The blood of the crime-world connects it to the scene that follows. Anna Khitrova, a pretty, blonde nurse-midwife, attends the surviving baby of a fourteen-year-old mother who has died of placental abruption. Anna is greatly moved. Later, at the home of her mother and uncle (both Russian), where Anna has been staying lately, we learn why she was so affected by the dead girl and her baby. The uncle (Jerzy Skolimowski), a glass of Slivovitz in hand, tells her, "I'm glad your boyfriend left you. It's not right to mix races with a black man. That's why the baby died inside you." Anna is outraged; she'd like to shed the Russian heritage that claws at her with decrepit hands.

Still, Anna asks her uncle to translate the dead girl's diary, which she has purloined.

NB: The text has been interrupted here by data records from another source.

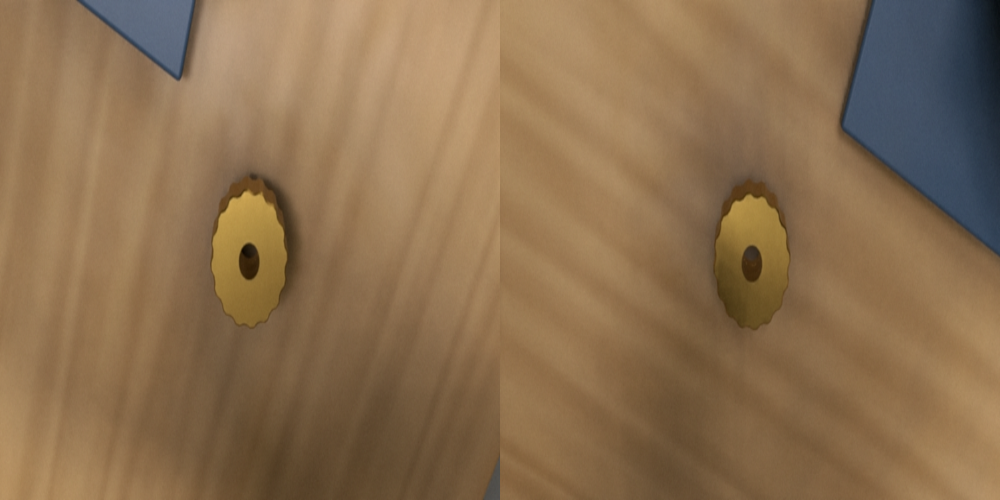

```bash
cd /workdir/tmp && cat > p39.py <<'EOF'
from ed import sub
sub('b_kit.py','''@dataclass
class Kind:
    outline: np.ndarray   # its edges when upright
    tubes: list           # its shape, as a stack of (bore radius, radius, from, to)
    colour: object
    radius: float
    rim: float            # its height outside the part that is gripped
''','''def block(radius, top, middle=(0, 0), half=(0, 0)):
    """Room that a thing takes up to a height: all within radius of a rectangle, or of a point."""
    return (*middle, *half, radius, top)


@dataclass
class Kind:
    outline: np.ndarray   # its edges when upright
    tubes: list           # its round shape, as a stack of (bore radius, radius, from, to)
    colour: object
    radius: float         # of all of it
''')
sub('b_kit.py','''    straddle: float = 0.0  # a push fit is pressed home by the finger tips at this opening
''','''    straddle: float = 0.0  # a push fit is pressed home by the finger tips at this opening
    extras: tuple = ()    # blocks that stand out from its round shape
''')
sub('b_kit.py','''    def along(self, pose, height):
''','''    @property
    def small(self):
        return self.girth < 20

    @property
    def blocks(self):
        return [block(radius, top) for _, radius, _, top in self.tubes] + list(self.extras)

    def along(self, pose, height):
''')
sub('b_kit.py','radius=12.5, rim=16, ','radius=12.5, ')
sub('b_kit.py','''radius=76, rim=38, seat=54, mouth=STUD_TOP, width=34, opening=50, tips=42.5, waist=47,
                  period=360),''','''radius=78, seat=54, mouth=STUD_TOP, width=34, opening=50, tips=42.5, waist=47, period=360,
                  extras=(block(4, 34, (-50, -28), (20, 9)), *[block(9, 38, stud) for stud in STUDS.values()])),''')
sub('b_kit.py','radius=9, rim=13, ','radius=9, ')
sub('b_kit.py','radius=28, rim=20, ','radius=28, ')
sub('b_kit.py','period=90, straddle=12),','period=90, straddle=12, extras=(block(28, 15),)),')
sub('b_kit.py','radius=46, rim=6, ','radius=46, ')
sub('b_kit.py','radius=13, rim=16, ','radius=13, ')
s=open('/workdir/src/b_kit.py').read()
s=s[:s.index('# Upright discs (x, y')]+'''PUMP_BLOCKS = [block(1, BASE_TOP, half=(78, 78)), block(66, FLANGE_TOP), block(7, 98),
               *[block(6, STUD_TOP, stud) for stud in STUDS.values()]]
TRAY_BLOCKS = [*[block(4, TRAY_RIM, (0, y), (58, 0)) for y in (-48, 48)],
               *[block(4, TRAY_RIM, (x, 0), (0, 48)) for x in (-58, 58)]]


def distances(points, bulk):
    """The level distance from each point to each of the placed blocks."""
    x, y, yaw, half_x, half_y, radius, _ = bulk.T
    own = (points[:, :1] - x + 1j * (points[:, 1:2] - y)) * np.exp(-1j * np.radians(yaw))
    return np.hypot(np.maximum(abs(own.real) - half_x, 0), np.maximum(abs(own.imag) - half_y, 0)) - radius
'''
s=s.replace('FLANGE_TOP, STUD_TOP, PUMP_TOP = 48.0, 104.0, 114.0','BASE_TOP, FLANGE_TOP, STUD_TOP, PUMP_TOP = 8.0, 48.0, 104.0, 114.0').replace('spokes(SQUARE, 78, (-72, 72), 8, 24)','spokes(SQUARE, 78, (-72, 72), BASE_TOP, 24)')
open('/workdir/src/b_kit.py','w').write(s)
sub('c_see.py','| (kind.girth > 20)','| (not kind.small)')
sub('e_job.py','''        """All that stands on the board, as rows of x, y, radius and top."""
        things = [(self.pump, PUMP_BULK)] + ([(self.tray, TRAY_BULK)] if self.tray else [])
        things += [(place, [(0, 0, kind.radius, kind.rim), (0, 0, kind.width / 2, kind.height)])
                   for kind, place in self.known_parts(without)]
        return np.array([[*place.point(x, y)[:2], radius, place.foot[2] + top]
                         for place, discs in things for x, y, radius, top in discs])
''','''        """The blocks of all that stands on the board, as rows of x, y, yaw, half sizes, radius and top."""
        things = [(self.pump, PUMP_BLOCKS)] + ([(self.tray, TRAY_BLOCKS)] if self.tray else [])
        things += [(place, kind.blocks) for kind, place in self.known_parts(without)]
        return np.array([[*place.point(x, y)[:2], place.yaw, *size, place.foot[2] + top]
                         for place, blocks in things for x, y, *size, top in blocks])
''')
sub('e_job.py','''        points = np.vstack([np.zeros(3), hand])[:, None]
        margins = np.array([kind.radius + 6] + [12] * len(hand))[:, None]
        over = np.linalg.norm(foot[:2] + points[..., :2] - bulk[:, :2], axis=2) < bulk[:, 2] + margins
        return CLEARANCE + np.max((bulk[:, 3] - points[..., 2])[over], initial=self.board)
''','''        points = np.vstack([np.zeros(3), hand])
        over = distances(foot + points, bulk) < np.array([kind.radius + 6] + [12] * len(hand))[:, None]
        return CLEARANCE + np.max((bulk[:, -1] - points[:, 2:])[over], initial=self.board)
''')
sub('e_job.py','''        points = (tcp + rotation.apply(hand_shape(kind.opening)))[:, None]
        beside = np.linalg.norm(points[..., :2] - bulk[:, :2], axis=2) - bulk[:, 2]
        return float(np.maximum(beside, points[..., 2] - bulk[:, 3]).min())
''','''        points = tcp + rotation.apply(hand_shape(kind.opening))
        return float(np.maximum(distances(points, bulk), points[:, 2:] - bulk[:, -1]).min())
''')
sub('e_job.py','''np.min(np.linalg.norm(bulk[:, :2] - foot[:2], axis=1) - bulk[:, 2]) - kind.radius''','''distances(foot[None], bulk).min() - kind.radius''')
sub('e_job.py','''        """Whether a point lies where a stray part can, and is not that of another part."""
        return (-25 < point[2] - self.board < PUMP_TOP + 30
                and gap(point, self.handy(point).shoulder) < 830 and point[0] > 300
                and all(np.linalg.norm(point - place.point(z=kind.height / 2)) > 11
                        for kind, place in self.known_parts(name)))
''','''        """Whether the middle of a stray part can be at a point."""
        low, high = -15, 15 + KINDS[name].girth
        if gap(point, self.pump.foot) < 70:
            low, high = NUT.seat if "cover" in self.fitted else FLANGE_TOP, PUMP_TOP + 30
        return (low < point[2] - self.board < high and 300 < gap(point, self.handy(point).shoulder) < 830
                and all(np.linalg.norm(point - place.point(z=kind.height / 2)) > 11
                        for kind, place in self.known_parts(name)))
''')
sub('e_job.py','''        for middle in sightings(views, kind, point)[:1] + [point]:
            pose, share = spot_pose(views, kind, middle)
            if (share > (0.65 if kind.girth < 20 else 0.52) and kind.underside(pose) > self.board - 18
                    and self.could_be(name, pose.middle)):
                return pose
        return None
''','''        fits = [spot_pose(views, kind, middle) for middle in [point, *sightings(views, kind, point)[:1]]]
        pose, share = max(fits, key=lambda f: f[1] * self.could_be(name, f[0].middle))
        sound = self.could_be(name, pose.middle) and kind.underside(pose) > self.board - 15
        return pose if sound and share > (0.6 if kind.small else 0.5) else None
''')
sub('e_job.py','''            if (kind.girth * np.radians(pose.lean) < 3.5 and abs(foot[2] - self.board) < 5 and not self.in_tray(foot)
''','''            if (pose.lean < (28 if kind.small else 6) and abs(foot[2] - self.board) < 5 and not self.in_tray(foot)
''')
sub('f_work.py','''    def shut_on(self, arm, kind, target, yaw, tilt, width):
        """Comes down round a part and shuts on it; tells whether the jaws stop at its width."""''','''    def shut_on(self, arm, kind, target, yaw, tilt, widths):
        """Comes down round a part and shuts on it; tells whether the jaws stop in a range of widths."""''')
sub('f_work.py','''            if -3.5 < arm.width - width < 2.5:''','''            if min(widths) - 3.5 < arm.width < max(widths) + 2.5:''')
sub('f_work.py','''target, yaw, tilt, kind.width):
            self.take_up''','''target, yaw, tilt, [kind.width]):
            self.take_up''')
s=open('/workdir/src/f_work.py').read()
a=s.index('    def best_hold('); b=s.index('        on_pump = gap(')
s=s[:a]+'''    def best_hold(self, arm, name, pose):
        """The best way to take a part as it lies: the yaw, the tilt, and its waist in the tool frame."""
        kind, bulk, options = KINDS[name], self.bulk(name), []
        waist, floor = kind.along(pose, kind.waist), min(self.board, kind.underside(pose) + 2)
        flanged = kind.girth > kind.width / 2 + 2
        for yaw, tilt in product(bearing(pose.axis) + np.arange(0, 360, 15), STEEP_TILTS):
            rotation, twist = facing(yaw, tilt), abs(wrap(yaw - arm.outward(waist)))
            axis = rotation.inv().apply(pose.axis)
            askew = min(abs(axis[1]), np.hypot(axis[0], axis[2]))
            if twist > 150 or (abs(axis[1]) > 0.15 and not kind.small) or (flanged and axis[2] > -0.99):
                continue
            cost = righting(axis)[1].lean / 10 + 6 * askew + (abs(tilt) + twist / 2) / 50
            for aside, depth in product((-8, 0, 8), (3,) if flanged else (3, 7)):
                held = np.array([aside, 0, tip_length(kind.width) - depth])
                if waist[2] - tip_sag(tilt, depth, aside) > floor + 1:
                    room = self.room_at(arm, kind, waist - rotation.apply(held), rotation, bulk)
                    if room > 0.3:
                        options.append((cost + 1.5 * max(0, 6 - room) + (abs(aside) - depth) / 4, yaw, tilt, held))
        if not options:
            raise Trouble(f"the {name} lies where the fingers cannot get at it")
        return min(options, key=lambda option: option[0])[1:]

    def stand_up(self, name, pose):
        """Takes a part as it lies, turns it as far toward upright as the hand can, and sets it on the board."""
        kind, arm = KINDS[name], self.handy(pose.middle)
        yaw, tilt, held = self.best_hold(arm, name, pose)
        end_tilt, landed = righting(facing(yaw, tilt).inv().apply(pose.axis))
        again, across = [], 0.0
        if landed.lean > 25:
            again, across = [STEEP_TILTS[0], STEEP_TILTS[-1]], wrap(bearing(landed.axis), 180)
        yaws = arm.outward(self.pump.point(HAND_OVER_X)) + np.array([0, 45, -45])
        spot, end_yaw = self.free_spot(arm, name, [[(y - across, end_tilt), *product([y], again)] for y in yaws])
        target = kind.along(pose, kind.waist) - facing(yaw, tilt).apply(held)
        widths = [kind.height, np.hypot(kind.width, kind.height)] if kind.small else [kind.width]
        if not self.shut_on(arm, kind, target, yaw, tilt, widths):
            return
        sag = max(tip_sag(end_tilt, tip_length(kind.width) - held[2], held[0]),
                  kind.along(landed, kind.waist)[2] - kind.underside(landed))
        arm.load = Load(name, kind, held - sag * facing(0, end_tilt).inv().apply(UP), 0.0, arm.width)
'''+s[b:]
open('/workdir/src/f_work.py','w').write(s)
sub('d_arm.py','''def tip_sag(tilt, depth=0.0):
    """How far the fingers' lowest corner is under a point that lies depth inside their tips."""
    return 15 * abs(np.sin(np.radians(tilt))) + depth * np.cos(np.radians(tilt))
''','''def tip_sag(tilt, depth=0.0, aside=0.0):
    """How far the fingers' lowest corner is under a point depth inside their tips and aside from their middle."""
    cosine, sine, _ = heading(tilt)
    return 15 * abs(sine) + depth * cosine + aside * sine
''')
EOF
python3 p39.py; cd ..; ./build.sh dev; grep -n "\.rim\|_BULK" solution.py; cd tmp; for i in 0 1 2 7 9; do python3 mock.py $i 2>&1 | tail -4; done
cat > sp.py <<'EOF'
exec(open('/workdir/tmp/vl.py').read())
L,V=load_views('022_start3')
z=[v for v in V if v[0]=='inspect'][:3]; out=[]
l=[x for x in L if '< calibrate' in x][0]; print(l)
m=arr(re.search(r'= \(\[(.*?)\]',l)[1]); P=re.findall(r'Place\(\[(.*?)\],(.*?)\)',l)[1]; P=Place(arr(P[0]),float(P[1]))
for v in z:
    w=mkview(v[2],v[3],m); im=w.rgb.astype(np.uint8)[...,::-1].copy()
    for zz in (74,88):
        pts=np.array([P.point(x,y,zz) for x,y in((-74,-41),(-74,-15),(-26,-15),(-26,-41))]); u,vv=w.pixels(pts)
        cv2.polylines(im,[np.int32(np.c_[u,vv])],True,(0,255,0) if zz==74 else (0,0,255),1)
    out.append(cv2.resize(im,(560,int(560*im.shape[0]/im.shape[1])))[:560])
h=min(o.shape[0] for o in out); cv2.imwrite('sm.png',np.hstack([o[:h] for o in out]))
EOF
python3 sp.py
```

It's slow going, but it becomes clear that the girl was involved with the Russian mob; and stuck inside is a business card for a Russian restaurant called the Trans-Siberian.

Anna negotiates the looming London traffic on her miniature motorcycle. Upon arrival at the restaurant, she is given the meaty eye by a driver, Nikolai (Mortensen), standing in waiting by his car. There is something comical about his tacky, slick hair, but he is threatening, too as if he is standing guard, as if the muscles under his loose-fitting, elegant suit could leap into animalistic action. Though his eyes are hidden behind black shades, she shrinks from the aggressiveness of his stare.

Anna meets the restaurant's proprietor, Semyon, played by Armin Mueller-Stahl. He is paternalistic, frustratingly condescending, denying any knowledge of the dead girl. The meeting is over, his back is to her, he's cooking in the kitchen. And then Anna, suddenly emboldened by a righteous anger, mentions the diary. Semyon turns around slowly, wipes his hands. "A diary?" A new, menacing light flickers in his eyes.

As Anna leaves, we see her from Nikolai's point of view - her pert bottom in tight jeans, her body constricted by leather boots and a motorcycle jacket. And with that, we have shifted perspectives. As Anna rides off, we remain in another, older world - the world of a driver who tries to stay out of trouble, but who may have secret motives; a world at once familiar and strange, thrillingly dangerous, and erotic.

I fear that it will be easy to see Eastern Promises and feel let down. A straight read will find it to be almost maddeningly modest. But I invite you to sense what the expressive eye of the camera is really showing you: the buried themes, the complex motives, the sexuality. This is a film as black, rich, and rare as caviar.